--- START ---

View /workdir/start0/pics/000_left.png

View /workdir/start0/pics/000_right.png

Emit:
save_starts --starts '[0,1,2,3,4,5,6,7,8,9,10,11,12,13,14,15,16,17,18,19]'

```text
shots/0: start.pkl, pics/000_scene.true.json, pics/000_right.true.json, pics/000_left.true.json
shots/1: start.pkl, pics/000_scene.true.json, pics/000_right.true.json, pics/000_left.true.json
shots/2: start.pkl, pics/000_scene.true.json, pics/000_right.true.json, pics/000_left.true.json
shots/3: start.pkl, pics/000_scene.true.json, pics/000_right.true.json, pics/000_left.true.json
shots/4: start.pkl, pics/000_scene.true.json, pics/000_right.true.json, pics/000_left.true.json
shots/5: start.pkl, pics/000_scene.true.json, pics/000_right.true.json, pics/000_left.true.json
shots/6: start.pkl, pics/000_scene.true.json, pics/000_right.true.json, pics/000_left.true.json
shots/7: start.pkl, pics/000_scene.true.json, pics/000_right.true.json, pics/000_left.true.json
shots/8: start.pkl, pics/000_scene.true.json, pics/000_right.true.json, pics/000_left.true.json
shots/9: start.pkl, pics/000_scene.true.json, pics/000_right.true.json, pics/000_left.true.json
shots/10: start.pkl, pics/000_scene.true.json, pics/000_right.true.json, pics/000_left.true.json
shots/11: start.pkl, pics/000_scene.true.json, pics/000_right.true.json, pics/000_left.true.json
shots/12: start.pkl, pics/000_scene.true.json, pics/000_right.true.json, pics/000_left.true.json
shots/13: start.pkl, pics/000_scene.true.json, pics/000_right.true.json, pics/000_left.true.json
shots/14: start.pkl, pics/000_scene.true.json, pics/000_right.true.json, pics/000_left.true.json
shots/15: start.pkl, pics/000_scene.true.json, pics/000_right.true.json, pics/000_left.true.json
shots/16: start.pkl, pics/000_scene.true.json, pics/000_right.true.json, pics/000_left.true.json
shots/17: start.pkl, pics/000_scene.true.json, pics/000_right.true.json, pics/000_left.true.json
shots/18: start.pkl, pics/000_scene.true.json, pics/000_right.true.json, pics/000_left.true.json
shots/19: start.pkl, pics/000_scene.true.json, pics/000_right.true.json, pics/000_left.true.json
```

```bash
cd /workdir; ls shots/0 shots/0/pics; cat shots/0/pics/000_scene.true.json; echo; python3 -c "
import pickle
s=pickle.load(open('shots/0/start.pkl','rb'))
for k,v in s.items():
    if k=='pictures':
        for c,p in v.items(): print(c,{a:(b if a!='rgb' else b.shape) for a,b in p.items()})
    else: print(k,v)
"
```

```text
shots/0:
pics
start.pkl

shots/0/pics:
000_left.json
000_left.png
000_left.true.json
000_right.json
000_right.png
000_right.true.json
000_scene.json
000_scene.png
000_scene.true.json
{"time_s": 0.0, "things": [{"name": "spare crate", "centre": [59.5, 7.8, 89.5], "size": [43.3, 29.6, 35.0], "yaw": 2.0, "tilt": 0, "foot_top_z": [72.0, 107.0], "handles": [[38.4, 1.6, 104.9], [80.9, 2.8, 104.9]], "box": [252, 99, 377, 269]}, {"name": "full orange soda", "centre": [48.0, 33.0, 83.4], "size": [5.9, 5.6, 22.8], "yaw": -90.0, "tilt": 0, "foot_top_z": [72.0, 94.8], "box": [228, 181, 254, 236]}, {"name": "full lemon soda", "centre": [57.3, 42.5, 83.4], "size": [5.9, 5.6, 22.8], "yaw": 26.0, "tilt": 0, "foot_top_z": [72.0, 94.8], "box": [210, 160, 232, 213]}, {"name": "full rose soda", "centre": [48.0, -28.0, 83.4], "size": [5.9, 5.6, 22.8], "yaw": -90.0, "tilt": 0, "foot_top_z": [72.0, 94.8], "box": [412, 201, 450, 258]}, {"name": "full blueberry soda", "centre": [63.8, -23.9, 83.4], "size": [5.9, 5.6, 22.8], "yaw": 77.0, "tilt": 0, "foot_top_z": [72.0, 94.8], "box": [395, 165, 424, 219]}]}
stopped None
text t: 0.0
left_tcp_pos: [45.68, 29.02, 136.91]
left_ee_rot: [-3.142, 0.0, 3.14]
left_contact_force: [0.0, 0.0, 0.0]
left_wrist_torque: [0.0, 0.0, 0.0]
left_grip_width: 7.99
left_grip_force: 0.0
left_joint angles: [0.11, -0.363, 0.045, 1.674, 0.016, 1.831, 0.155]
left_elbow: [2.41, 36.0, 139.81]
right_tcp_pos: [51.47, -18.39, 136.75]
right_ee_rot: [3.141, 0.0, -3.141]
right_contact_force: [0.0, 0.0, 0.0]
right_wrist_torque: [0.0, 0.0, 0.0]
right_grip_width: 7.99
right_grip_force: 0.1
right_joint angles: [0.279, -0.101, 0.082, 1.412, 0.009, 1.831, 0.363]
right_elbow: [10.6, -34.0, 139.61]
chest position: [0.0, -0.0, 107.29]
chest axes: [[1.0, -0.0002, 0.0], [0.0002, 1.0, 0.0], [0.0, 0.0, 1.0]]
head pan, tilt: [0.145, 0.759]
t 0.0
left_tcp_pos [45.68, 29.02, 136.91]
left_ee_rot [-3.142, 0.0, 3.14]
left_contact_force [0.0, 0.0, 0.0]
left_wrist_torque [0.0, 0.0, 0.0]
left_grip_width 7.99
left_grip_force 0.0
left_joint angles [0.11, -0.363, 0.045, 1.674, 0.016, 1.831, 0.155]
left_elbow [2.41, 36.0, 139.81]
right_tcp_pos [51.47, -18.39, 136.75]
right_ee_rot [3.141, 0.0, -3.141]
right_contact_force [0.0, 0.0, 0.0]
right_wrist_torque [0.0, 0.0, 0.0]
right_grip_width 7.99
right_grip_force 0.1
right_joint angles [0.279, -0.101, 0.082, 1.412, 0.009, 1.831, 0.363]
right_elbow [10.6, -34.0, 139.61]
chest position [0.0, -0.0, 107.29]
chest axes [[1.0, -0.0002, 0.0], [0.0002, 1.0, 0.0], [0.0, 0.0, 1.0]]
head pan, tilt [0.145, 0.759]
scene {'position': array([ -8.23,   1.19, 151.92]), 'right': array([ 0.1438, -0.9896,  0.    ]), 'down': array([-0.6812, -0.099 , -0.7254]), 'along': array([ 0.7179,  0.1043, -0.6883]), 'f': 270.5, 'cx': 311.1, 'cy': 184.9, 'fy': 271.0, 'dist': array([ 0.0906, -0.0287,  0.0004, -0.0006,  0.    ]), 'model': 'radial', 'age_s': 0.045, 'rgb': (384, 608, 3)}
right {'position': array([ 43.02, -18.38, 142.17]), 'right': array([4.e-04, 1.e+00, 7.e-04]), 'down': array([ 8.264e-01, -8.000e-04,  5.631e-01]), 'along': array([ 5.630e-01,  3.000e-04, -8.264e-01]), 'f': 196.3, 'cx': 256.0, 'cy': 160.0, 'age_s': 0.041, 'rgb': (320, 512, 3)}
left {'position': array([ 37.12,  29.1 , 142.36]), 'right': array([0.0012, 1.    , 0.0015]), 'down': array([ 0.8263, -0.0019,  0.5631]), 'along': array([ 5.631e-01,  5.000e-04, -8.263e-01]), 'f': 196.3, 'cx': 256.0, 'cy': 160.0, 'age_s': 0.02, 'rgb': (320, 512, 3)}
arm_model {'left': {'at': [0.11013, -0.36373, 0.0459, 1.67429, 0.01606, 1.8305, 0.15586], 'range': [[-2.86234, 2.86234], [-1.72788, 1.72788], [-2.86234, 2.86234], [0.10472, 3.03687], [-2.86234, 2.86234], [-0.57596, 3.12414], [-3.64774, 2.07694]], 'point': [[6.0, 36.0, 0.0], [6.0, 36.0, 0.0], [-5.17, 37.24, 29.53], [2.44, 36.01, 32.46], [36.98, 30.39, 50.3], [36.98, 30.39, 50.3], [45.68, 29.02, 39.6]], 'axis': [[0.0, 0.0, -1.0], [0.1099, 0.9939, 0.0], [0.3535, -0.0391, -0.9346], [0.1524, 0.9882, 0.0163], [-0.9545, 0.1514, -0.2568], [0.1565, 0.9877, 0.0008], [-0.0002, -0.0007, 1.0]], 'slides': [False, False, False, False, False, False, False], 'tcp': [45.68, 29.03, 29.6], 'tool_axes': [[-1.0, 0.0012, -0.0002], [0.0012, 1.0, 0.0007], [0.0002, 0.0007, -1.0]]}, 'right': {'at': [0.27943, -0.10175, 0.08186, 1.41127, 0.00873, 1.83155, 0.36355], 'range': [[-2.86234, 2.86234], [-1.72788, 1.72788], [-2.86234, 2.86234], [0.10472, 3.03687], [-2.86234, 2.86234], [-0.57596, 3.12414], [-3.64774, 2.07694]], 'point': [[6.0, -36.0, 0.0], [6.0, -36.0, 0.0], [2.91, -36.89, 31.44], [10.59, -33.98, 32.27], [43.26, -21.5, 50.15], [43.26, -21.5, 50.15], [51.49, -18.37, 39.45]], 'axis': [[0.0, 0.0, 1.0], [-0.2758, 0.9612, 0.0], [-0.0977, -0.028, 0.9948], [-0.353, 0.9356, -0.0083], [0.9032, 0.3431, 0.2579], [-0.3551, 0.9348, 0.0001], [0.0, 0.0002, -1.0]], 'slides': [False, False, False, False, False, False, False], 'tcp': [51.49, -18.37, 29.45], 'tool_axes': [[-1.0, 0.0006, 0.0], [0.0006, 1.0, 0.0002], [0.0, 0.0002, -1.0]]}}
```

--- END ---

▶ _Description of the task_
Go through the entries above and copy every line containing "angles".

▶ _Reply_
left_joint angles: [0.11, -0.363, 0.045, 1.674, 0.016, 1.831, 0.155]
right_joint angles: [0.279, -0.101, 0.082, 1.412, 0.009, 1.831, 0.363]
left_joint angles [0.11, -0.363, 0.045, 1.674, 0.016, 1.831, 0.155]
right_joint angles [0.279, -0.101, 0.082, 1.412, 0.009, 1.831, 0.363]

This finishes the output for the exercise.